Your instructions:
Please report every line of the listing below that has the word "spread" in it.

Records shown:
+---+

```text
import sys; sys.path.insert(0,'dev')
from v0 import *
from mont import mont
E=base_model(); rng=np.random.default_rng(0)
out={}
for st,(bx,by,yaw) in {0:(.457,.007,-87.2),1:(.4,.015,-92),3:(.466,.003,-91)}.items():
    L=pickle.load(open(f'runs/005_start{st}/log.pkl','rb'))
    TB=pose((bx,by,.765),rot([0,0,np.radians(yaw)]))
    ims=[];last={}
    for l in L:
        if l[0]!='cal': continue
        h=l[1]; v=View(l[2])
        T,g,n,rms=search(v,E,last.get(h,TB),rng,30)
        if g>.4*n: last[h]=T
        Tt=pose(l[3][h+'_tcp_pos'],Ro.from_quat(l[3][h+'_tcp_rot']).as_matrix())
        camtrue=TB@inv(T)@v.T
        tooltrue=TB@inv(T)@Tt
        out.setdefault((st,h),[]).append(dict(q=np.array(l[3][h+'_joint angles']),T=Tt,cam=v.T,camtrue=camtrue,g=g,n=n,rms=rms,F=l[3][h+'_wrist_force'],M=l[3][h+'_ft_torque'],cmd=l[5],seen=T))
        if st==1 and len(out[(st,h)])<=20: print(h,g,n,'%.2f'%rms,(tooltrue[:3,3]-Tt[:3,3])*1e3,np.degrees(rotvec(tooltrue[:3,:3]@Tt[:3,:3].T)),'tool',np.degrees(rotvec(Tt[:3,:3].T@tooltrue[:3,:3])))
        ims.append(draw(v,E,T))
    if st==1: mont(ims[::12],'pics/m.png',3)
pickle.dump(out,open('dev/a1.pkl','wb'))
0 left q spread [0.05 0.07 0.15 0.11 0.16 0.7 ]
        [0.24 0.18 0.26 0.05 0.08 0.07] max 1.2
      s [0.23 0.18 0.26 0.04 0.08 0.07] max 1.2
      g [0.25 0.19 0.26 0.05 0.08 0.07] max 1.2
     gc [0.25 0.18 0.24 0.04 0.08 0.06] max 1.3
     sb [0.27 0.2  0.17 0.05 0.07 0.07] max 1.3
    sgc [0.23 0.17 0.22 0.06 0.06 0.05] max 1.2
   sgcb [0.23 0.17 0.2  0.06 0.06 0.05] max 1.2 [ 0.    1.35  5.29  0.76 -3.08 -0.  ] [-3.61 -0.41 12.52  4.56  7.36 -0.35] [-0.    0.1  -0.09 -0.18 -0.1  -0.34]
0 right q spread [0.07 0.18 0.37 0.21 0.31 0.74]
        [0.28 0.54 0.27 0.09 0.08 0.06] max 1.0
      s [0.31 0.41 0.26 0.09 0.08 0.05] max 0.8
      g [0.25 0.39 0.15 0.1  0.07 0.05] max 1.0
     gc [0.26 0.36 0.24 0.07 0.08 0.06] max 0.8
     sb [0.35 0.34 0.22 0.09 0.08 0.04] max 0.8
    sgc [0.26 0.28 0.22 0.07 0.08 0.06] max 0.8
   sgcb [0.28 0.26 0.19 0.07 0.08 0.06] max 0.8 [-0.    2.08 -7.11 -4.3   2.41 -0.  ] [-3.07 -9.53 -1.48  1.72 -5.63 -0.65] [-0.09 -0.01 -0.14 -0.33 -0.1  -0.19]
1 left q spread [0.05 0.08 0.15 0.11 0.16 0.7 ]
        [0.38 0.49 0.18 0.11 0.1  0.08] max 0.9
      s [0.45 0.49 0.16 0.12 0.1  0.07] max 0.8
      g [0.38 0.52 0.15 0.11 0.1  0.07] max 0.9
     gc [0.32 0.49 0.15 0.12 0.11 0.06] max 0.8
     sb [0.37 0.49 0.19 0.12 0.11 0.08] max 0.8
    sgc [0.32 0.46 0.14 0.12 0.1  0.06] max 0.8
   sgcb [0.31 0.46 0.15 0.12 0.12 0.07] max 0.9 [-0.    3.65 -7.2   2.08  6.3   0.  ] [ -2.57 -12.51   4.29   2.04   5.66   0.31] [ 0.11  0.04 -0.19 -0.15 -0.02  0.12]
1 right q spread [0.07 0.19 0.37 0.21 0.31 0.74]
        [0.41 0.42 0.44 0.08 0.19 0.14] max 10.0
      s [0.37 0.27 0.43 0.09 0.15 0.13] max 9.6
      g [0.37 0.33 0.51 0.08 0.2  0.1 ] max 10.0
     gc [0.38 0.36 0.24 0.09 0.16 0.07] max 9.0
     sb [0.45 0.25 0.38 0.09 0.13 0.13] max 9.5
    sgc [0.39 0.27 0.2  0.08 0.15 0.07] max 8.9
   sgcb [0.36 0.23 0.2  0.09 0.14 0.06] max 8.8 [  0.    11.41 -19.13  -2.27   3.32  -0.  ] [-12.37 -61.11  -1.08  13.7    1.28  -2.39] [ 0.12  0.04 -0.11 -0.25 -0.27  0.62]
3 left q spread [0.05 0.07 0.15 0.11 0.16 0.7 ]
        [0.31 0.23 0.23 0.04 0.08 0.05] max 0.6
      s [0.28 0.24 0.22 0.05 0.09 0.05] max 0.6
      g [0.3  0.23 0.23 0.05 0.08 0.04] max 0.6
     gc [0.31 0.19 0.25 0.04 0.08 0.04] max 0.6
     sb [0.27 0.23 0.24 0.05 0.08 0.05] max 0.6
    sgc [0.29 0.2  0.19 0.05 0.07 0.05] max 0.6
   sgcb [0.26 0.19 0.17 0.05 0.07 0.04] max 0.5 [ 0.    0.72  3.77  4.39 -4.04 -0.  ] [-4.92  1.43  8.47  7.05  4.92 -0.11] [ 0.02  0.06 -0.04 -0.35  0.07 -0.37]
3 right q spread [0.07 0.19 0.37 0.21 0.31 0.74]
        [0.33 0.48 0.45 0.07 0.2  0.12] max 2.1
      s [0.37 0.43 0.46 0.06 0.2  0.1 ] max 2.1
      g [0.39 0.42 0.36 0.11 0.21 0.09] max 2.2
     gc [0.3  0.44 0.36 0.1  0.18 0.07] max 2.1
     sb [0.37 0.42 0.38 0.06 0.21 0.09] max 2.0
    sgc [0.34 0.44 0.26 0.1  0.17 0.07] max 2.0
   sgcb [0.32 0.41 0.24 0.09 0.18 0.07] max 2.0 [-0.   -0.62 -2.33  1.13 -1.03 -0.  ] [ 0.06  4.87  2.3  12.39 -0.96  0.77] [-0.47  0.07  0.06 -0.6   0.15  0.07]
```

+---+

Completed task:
0 left q spread [0.05 0.07 0.15 0.11 0.16 0.7 ]
0 right q spread [0.07 0.18 0.37 0.21 0.31 0.74]
1 left q spread [0.05 0.08 0.15 0.11 0.16 0.7 ]
1 right q spread [0.07 0.19 0.37 0.21 0.31 0.74]
3 left q spread [0.05 0.07 0.15 0.11 0.16 0.7 ]
3 right q spread [0.07 0.19 0.37 0.21 0.31 0.74]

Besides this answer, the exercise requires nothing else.